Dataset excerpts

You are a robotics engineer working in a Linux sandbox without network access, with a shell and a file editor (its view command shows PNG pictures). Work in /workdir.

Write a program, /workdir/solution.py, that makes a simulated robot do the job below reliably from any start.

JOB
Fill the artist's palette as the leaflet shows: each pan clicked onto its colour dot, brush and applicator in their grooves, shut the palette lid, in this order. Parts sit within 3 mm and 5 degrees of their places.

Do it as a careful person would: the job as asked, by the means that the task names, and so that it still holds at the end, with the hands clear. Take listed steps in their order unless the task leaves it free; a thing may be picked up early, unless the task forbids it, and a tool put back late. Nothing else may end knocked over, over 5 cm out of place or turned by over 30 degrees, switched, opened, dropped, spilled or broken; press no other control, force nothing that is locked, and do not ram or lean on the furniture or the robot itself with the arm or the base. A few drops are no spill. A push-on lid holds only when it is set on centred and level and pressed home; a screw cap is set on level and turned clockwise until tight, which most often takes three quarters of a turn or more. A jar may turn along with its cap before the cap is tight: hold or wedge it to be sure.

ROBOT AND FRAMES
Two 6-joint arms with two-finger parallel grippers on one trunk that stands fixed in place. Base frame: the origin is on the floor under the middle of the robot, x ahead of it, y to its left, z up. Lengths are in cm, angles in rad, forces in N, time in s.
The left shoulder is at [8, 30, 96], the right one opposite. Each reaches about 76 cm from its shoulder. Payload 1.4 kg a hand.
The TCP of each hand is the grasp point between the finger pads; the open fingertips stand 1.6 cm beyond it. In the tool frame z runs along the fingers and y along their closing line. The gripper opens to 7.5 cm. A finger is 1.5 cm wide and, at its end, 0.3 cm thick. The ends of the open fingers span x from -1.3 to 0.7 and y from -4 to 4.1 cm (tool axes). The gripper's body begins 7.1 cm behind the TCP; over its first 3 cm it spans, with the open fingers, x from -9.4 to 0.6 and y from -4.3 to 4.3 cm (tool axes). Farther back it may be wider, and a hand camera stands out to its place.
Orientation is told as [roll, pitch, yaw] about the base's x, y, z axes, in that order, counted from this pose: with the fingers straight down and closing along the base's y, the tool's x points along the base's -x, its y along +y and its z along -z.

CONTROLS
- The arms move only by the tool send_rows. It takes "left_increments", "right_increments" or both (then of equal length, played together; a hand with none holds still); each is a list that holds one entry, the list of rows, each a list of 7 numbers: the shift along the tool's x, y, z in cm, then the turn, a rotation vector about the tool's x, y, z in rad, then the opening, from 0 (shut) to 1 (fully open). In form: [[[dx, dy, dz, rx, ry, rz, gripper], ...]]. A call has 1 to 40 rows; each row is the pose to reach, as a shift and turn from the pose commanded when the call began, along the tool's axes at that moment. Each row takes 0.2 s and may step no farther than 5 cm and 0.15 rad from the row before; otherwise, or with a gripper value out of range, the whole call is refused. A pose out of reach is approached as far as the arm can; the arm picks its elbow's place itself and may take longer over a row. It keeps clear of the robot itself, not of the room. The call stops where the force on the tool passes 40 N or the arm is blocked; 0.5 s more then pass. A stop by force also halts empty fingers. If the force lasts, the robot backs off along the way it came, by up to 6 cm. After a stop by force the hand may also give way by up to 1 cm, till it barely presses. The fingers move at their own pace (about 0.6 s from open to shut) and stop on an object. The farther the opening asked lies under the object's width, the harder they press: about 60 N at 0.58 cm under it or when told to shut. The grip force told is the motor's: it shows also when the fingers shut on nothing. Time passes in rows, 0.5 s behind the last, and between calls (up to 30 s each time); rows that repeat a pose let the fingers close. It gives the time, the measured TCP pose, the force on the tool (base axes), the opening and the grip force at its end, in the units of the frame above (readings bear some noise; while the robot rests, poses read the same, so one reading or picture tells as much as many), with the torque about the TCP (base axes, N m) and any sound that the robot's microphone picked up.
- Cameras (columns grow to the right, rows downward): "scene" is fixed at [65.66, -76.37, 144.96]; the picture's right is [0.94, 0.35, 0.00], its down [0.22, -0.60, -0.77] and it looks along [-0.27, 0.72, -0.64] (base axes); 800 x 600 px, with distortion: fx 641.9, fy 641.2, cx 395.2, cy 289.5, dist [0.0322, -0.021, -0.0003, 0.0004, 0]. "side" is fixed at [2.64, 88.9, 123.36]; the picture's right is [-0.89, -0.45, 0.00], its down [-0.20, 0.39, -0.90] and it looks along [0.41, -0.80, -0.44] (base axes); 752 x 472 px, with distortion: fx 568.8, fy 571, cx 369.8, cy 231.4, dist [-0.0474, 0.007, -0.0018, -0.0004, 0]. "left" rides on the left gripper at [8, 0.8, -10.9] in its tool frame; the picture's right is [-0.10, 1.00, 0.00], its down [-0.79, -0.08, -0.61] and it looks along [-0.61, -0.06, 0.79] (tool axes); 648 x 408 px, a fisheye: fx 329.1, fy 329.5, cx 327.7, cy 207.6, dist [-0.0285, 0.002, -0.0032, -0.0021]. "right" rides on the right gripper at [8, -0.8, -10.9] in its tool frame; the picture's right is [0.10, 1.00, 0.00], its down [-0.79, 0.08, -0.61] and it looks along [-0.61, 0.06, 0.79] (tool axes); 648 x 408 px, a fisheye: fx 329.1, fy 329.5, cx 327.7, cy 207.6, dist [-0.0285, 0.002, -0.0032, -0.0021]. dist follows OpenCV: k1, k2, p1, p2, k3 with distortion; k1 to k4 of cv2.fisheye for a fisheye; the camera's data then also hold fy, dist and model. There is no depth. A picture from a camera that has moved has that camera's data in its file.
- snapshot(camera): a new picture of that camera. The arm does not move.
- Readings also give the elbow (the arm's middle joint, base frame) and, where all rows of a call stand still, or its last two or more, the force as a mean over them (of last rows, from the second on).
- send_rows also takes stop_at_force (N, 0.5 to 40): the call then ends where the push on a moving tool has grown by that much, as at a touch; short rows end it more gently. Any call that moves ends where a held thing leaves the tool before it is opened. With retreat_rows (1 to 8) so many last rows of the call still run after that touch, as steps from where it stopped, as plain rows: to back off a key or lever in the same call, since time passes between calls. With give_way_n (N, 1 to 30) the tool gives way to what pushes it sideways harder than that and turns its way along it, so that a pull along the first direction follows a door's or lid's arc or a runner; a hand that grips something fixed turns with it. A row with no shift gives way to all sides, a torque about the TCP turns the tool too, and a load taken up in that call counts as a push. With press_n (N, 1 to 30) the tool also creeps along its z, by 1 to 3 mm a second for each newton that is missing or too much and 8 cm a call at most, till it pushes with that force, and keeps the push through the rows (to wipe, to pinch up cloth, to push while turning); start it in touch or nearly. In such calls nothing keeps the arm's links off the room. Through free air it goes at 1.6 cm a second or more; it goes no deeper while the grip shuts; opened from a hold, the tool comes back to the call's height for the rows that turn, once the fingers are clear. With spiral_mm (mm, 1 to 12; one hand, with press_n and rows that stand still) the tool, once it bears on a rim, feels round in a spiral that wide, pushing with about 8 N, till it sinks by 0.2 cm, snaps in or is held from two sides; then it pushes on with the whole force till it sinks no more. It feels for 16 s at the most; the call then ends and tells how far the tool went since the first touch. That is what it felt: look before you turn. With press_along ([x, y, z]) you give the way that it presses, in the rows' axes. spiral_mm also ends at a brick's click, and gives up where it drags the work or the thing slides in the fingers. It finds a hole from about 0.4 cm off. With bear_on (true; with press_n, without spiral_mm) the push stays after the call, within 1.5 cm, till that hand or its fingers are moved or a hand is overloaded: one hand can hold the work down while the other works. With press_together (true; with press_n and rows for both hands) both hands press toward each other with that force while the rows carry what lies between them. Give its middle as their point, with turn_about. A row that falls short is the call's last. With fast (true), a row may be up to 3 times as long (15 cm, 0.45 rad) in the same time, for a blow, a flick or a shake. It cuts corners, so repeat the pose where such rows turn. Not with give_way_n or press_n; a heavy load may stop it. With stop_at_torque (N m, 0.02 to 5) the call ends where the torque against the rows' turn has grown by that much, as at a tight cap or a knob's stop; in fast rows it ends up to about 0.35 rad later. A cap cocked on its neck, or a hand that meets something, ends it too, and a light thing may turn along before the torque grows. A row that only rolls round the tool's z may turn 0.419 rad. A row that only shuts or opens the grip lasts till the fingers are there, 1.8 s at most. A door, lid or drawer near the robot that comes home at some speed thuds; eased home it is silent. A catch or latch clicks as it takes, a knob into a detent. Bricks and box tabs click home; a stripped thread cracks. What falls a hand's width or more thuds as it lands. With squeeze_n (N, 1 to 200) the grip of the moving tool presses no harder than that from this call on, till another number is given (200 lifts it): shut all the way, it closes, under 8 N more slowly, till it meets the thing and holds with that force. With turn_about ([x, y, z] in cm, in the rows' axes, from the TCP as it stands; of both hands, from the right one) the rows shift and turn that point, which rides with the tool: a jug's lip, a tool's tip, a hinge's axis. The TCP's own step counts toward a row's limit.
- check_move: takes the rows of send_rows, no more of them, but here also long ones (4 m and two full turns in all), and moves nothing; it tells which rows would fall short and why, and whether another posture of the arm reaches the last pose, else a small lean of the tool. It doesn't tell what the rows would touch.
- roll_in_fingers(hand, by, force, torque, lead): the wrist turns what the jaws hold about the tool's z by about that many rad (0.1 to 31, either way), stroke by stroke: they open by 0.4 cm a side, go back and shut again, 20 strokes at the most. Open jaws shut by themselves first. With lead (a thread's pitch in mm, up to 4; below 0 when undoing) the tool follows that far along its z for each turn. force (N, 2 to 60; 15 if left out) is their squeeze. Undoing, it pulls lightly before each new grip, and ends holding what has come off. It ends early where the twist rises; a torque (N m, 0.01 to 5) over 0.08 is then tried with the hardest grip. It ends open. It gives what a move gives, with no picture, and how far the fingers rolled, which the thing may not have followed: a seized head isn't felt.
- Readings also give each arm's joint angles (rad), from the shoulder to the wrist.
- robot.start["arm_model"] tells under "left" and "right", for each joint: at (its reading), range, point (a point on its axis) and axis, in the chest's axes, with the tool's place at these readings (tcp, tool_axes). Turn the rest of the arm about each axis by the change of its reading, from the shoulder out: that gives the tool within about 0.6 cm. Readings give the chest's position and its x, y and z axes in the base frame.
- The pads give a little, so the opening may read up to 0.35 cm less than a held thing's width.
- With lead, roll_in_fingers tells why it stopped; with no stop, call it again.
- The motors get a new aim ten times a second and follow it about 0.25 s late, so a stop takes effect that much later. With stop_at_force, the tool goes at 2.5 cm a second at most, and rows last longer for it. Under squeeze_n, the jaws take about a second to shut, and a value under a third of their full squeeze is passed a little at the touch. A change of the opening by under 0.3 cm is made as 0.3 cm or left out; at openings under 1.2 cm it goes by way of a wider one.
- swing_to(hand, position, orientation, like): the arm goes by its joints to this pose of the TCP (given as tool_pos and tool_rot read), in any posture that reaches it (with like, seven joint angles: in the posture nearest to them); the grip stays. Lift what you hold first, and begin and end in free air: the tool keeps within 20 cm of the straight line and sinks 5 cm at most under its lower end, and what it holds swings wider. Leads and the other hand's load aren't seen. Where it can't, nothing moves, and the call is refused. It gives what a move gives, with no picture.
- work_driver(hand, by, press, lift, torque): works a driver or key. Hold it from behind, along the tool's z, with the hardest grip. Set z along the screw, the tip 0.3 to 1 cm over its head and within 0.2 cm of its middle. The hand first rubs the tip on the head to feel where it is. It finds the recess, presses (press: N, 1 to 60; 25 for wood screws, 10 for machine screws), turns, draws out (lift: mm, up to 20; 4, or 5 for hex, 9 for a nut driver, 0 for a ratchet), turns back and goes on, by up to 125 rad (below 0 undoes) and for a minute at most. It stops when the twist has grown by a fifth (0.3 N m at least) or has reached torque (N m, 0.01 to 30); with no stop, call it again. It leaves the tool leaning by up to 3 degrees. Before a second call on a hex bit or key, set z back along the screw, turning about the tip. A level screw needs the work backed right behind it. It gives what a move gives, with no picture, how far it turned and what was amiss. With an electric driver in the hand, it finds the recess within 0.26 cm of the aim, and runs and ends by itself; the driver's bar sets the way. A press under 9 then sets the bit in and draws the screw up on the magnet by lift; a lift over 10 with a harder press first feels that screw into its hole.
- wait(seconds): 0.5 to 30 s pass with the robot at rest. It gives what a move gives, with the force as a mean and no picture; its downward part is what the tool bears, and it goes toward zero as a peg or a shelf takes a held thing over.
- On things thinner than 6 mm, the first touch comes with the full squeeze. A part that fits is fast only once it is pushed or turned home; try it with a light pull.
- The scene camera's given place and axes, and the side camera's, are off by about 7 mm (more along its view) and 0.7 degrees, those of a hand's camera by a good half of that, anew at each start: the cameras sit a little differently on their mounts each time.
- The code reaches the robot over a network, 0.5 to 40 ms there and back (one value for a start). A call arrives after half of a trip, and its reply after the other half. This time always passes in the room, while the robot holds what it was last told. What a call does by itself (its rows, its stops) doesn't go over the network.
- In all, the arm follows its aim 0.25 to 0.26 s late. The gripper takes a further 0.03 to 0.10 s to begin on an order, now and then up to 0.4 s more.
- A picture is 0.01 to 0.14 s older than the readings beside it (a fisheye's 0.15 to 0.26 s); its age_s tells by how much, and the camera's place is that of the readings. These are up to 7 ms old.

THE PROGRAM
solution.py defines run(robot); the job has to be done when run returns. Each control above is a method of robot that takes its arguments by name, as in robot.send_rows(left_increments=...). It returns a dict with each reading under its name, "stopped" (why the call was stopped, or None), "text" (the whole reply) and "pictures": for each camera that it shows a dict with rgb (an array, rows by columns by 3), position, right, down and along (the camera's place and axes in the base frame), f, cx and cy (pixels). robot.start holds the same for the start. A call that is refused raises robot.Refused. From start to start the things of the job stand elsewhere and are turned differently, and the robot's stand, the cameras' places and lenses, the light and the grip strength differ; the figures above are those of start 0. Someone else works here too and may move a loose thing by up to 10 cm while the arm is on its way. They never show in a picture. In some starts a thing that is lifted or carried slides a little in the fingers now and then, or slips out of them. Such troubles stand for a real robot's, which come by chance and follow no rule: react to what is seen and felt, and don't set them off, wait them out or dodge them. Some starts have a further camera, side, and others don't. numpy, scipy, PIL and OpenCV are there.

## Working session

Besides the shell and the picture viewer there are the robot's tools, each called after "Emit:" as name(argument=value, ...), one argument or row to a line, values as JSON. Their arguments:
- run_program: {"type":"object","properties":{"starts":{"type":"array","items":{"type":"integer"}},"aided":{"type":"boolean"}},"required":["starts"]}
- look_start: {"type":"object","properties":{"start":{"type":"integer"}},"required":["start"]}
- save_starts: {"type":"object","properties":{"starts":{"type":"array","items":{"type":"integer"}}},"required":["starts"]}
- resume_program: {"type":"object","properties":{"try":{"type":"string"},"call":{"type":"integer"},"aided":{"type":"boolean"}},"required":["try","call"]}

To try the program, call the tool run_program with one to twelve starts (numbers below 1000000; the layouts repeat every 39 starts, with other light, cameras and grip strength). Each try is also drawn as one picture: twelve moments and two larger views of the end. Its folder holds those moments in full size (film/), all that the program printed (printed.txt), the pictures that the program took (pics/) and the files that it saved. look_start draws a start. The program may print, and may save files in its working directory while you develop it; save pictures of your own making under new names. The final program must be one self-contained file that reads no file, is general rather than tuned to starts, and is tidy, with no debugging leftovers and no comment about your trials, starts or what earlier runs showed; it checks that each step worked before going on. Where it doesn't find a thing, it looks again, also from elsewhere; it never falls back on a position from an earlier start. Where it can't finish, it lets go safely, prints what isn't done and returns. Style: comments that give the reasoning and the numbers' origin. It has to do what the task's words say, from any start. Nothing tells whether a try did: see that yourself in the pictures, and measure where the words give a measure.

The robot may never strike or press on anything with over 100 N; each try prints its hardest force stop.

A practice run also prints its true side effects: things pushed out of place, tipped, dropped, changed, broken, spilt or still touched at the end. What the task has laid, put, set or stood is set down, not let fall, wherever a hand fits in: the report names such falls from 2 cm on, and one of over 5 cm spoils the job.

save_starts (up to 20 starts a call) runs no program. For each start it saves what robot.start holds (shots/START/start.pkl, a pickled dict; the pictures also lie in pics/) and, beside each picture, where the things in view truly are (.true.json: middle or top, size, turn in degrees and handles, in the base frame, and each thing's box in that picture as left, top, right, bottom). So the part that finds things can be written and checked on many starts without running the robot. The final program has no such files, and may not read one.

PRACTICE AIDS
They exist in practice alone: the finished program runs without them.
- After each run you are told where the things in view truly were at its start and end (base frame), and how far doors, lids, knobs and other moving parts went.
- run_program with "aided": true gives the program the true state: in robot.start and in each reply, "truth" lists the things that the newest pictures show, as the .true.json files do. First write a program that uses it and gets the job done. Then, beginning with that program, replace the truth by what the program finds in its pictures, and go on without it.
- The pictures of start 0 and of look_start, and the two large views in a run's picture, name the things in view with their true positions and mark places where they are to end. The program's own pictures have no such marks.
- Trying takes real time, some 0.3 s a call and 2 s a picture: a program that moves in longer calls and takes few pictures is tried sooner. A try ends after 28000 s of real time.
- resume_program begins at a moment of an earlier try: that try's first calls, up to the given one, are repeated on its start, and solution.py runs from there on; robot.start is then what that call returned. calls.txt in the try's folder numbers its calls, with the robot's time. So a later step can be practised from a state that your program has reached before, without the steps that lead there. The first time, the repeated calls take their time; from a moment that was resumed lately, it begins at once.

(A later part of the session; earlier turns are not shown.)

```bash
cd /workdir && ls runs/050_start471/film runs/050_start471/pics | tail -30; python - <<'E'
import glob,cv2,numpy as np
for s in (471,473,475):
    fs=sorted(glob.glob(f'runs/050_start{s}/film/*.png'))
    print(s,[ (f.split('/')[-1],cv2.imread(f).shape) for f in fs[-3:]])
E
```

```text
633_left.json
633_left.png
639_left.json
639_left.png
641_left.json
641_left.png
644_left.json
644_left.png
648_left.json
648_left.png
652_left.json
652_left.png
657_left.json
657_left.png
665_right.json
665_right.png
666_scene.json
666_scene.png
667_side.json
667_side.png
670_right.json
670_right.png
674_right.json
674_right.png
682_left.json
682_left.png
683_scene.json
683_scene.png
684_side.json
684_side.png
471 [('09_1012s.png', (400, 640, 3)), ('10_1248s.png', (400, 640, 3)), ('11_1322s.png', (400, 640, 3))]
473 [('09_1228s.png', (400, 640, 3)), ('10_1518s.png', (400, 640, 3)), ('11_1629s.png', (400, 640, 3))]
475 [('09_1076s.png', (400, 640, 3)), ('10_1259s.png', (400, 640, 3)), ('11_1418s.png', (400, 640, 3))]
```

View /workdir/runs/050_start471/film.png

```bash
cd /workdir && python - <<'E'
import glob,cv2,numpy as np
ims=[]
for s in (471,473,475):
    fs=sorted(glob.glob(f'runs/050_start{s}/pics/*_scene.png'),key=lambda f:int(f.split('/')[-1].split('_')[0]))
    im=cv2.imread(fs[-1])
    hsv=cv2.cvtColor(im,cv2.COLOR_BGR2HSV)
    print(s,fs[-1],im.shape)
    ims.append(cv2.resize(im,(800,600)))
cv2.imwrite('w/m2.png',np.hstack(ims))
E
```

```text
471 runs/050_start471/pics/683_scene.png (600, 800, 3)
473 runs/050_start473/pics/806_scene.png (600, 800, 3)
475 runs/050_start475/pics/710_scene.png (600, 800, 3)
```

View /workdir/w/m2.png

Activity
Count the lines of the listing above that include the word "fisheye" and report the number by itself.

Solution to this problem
2